Peeta abre la boca sin dudar para comerse el primer bocado, pero, acto seguido, frunce el ceño.
— Están muy dulces.
— Si, es que son almezas. Suelen utilizarse para mermeladas, me extraña. — me hago la desentendida, metiéndole otra cucharada en la boca. — Pensé que ya las conocías.
— No. — me responde, casi perplejo. — pero me suena, ¿Almezas es su nombre?
— Si, aunque debo decir ser algo complicadas de buscarlas. — chasqueo la lengua, a la par de introducirle otra cucharada, falta la última. — ya que son silvestres.
— Son tan dulces como el jarabe. — dice él, tomándose la última. Haciendo que no se me note que estoy tensa. — jarabe.
Peeta abre los ojos mucho al enterarse de la verdad, ejerciendo un buen control de mis emociones y de las articulaciones del cuerpo de Katniss, le sujeto la boca y la nariz al chico rubio antes que se le ocurra escupir o vomitar. Cuando intenta hacer algo, ya es demasiado tarde, el jarabe empieza a ejercer efecto porque de ito en ito pierde la conciencia. En tanto cierra sus ojos, puedo leer la expresión de su rostro y lo descifro de inmediato: no va a perdonármelo nunca.
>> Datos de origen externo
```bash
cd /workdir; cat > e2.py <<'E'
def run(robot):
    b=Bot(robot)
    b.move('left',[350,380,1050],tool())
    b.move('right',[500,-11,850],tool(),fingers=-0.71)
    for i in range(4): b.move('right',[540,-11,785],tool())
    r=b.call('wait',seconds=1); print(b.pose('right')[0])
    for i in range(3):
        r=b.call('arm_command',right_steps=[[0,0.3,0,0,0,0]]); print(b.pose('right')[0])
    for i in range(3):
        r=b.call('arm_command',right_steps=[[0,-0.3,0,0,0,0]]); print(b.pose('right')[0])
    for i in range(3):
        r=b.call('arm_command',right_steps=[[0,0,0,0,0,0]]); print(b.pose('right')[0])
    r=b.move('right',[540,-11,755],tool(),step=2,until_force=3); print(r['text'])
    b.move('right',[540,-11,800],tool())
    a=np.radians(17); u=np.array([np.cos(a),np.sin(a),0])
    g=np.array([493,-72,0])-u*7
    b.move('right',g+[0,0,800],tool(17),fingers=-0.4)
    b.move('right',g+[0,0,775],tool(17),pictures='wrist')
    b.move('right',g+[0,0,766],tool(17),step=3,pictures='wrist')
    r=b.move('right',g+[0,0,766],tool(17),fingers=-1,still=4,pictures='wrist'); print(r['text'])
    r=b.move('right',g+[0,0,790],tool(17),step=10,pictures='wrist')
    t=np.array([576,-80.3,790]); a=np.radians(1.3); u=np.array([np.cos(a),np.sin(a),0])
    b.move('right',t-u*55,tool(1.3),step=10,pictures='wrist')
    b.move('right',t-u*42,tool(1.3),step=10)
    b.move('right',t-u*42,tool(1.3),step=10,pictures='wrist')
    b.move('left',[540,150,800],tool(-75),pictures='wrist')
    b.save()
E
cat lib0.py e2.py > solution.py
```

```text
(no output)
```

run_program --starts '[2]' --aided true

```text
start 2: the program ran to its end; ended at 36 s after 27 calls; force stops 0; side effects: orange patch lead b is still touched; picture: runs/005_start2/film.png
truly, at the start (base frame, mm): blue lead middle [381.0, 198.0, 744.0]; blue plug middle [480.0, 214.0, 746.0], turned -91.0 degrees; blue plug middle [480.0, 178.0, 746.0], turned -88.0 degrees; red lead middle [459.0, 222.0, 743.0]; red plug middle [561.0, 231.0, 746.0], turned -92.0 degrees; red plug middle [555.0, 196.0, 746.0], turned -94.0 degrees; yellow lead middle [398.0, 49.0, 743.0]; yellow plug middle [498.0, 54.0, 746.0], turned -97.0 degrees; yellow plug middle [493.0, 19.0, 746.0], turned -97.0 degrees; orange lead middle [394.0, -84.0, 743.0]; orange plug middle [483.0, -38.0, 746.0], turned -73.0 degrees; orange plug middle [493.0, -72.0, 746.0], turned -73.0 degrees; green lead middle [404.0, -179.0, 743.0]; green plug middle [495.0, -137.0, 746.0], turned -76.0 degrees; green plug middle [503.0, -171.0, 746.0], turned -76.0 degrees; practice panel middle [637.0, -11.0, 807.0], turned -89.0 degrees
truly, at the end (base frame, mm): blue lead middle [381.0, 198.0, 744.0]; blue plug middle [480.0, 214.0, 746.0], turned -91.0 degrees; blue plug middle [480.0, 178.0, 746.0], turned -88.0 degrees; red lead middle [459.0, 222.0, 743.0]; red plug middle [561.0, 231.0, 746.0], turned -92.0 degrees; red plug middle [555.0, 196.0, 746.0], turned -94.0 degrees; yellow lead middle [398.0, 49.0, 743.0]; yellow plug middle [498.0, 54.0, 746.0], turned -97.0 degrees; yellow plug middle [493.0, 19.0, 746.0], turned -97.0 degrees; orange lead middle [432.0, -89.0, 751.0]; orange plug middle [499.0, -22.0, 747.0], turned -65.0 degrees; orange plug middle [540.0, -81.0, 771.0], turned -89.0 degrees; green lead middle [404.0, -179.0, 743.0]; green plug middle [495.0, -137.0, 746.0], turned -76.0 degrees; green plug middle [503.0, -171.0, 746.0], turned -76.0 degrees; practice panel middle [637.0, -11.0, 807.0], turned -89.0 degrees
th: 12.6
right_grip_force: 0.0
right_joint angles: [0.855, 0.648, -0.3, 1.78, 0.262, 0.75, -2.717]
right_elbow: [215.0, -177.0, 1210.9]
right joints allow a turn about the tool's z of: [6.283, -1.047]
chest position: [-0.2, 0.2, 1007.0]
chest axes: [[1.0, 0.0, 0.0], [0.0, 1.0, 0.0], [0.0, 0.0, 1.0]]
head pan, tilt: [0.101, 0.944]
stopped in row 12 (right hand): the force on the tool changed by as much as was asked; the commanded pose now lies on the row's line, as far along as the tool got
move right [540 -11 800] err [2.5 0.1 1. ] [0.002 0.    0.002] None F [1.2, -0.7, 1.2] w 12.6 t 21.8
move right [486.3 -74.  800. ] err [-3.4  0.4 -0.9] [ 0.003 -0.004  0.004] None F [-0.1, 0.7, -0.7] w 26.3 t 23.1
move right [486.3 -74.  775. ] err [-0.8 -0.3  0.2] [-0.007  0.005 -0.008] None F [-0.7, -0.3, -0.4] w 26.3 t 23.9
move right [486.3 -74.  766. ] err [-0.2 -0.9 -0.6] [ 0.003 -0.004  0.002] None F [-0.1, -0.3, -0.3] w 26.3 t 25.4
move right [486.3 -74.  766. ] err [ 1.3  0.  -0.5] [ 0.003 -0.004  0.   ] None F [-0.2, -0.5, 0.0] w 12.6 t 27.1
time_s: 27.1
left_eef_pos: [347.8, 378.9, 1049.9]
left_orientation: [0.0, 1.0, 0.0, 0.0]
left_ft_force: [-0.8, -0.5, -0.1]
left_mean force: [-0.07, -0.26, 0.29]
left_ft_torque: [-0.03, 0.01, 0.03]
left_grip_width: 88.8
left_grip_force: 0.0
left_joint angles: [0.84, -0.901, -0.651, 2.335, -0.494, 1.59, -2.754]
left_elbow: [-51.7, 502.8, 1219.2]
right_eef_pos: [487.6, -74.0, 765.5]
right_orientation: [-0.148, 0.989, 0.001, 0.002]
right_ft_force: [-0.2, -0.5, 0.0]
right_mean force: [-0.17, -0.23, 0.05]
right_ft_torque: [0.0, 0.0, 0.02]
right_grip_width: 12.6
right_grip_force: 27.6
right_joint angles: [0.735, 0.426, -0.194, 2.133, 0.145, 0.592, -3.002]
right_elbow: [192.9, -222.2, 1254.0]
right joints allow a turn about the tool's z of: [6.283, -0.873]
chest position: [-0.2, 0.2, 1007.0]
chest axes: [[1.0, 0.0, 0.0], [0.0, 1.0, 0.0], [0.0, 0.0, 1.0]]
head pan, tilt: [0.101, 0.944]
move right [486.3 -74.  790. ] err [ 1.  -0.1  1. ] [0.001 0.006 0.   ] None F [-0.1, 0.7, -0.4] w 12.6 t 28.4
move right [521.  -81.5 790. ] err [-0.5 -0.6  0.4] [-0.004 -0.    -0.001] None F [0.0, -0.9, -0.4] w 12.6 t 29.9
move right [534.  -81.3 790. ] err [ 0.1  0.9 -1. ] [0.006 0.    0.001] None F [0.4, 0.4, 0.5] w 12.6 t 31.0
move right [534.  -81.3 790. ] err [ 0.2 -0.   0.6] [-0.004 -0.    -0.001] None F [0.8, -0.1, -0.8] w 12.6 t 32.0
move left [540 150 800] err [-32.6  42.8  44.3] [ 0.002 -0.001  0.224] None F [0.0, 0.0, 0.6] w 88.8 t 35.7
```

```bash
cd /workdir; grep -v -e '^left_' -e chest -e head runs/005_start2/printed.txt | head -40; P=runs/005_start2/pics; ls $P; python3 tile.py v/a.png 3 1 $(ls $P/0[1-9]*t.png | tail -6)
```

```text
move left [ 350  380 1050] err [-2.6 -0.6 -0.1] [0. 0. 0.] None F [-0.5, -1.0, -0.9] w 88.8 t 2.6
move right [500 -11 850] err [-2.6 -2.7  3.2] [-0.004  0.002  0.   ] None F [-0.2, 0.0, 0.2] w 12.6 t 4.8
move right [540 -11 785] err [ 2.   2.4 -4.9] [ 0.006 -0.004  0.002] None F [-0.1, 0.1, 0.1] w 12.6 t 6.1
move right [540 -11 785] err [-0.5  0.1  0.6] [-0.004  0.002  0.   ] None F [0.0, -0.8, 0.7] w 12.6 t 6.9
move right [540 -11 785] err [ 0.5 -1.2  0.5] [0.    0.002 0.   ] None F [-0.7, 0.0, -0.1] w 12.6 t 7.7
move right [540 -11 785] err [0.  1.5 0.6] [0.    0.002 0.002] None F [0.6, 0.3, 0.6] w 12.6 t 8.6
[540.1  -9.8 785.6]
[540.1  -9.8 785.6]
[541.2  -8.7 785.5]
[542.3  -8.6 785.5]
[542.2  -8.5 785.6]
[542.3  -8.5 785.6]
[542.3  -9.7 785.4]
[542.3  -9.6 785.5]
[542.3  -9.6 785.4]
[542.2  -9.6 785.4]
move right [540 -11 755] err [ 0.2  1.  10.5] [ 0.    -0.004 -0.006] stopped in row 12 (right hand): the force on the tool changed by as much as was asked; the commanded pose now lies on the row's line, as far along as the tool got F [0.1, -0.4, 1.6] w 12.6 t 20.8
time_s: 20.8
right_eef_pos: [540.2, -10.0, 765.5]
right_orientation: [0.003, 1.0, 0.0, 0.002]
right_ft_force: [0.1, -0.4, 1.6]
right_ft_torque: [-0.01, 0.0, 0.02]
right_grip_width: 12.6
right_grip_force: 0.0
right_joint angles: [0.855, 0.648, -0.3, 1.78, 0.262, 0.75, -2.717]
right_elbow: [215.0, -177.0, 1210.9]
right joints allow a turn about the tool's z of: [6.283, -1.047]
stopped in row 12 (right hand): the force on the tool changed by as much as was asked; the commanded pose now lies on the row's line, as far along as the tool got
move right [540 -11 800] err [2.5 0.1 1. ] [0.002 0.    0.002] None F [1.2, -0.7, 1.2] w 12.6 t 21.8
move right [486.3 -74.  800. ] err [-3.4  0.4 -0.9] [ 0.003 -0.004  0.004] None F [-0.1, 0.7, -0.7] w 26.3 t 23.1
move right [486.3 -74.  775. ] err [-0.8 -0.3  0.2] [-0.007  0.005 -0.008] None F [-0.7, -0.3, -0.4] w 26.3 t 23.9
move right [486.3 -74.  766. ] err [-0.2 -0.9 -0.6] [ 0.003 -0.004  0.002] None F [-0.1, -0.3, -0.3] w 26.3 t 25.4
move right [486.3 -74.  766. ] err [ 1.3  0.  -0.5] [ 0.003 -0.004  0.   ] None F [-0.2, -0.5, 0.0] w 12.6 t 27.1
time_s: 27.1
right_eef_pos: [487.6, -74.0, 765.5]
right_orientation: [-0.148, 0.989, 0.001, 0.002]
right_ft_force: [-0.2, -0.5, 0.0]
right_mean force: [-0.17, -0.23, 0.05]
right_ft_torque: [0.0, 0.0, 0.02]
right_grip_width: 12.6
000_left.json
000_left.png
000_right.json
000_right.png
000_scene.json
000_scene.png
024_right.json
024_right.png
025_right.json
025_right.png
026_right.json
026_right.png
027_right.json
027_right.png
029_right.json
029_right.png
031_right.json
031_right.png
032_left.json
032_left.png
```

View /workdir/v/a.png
Caigo hacia atrás soltando un suspiro satisfecha y cansada, lo he conseguido a raya. Se ha manchado la barbilla con las bayas, por lo que se la limpio esbozando una media sonrisa.
— Creo haber escuchado de tu parte no poder mentir, mi querido Peeta. — le digo, aunque sé que no puede escucharme. — ¿Pues adivina quién lo hizo?
Da igual, toda Panem lo hace en estos minutos.